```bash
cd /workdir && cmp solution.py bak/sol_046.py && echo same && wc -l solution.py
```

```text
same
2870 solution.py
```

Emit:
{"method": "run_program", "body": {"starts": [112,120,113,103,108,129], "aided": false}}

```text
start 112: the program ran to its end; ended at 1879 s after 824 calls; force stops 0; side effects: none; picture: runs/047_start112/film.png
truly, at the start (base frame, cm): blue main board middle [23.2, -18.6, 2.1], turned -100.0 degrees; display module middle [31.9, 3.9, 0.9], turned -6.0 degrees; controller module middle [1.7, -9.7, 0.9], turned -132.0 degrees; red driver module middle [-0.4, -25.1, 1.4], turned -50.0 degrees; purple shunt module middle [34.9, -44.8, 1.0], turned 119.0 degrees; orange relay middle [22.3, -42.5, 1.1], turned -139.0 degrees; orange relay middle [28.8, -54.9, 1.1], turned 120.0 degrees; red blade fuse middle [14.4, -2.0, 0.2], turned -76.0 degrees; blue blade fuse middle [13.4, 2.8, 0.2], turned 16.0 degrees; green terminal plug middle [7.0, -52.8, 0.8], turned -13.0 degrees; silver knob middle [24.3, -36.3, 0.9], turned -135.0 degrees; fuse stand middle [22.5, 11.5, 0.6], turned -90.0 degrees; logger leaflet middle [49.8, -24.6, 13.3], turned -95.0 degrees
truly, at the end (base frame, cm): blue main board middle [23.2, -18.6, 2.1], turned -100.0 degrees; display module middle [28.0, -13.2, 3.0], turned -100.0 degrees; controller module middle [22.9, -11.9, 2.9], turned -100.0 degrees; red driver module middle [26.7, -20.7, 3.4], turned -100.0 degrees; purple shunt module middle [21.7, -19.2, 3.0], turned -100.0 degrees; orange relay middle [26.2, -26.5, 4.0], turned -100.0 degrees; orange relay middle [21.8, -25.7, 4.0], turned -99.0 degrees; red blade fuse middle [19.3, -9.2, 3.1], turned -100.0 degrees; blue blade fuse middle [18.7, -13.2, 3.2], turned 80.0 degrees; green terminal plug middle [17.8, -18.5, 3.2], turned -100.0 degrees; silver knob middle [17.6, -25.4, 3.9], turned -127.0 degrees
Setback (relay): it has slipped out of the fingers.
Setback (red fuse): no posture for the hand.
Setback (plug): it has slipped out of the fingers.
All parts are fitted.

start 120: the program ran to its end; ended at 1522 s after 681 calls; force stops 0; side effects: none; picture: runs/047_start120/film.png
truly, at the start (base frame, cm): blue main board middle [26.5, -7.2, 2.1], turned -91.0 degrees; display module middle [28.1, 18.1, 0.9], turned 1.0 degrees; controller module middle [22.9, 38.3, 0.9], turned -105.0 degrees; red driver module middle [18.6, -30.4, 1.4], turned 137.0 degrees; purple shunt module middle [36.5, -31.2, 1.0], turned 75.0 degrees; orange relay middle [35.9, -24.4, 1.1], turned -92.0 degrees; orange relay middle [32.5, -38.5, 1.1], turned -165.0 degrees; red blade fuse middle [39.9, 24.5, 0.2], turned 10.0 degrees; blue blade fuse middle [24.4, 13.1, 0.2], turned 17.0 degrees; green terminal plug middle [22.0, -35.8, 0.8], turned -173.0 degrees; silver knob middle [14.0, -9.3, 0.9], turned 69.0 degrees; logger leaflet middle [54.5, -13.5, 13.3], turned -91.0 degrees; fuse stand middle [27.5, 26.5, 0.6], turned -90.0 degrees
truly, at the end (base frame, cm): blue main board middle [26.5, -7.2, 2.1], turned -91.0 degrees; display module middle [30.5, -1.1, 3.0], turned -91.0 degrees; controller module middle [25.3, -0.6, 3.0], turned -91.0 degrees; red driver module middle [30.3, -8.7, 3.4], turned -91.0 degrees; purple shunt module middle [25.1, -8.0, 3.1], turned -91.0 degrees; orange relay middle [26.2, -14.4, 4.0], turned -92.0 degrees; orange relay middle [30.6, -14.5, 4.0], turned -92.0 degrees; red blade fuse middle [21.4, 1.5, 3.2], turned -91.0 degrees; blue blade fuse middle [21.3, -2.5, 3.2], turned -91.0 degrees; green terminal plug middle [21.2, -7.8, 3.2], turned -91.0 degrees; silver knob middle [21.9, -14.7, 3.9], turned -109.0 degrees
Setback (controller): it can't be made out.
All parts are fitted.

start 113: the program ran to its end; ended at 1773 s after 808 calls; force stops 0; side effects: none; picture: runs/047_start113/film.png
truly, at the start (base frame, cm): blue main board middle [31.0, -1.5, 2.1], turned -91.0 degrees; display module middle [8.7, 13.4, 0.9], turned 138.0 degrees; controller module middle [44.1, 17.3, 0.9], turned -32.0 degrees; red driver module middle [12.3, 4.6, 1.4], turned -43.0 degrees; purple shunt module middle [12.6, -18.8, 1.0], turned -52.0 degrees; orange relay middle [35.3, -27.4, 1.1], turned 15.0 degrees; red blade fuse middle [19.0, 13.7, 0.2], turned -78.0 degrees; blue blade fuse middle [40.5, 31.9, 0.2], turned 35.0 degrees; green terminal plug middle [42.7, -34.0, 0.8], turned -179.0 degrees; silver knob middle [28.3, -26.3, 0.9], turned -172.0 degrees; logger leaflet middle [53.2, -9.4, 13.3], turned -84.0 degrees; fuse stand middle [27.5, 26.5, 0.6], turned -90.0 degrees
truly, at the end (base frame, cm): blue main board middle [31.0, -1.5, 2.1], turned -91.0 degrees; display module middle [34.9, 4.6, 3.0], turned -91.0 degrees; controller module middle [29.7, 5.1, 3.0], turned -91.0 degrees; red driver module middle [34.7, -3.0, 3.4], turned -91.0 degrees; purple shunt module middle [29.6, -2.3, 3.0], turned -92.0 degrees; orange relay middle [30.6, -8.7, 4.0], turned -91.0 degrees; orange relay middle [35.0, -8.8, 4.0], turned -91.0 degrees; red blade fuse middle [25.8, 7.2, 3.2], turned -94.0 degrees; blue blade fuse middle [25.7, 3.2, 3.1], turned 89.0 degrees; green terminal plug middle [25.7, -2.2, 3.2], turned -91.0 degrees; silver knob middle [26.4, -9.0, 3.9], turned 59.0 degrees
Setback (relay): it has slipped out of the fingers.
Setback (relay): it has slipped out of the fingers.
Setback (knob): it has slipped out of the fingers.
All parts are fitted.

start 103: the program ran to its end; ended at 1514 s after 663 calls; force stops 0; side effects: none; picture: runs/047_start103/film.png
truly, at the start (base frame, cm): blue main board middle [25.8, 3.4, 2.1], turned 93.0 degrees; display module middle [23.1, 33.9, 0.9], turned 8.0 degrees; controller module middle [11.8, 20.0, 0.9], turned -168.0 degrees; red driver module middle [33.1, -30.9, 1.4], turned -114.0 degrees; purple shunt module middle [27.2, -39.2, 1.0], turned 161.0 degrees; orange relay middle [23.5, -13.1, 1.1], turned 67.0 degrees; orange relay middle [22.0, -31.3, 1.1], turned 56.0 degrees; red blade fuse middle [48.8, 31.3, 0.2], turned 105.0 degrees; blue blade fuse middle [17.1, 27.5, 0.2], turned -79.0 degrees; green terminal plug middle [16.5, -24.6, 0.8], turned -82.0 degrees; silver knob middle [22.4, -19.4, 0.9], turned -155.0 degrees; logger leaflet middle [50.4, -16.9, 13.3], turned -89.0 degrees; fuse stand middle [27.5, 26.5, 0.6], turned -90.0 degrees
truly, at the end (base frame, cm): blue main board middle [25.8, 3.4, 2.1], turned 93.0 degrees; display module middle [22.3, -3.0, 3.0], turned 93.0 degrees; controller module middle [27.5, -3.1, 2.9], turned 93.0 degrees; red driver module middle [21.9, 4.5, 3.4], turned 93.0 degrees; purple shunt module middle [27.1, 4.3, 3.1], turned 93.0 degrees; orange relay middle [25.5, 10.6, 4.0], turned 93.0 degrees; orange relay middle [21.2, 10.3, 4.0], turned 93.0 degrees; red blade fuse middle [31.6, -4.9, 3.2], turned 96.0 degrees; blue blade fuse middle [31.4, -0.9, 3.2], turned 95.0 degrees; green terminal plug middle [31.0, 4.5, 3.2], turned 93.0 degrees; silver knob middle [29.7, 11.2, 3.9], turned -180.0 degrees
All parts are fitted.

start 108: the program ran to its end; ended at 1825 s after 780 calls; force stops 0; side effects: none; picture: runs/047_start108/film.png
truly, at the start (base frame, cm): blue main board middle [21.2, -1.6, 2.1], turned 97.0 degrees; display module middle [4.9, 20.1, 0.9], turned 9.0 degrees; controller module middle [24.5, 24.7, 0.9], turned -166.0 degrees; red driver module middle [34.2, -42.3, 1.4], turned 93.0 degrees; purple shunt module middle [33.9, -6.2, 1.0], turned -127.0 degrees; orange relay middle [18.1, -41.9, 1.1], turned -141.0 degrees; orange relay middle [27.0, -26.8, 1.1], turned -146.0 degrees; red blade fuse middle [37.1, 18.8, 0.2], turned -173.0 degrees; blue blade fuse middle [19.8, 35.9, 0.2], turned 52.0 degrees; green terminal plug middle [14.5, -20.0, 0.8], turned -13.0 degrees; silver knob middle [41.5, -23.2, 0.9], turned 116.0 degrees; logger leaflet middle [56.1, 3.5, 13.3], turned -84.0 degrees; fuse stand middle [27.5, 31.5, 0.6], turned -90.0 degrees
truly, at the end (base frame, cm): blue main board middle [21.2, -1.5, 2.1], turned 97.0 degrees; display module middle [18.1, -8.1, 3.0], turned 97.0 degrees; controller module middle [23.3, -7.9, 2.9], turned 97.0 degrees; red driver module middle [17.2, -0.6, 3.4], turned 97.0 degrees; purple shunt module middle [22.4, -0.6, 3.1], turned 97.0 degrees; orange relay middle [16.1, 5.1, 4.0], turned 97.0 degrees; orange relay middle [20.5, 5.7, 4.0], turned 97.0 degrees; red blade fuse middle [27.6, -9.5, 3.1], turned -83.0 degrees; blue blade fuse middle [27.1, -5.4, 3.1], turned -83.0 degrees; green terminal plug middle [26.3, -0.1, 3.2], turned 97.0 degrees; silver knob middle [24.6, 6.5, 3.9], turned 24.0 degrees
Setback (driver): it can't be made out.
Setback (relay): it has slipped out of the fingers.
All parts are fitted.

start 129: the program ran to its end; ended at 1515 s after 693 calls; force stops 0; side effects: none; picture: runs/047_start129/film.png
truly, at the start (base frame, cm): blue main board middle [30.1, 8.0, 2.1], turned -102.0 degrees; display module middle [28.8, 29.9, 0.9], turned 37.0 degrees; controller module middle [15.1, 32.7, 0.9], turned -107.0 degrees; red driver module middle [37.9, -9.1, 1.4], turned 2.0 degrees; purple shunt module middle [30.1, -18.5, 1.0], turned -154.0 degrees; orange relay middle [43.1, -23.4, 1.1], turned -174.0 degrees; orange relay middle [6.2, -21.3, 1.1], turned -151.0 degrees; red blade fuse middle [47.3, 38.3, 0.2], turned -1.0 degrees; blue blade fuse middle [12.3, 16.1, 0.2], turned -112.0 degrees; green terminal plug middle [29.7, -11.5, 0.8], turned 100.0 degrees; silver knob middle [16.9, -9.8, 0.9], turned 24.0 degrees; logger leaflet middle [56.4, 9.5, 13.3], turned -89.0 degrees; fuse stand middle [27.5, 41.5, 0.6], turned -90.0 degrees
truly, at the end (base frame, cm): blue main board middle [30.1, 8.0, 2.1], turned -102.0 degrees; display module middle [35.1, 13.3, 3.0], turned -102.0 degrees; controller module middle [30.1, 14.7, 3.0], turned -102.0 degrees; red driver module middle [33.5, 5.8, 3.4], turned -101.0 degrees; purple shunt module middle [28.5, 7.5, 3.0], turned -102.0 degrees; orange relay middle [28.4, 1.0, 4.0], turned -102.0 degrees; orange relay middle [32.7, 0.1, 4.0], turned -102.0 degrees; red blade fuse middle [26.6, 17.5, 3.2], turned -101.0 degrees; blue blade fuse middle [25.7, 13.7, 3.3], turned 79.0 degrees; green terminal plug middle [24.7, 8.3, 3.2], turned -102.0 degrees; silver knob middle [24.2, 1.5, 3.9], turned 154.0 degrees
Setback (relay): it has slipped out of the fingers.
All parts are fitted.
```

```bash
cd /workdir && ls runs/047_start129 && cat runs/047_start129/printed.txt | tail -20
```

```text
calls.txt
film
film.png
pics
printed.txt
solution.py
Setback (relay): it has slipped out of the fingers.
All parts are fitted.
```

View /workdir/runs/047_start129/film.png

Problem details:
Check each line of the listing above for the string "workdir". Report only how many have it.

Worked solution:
3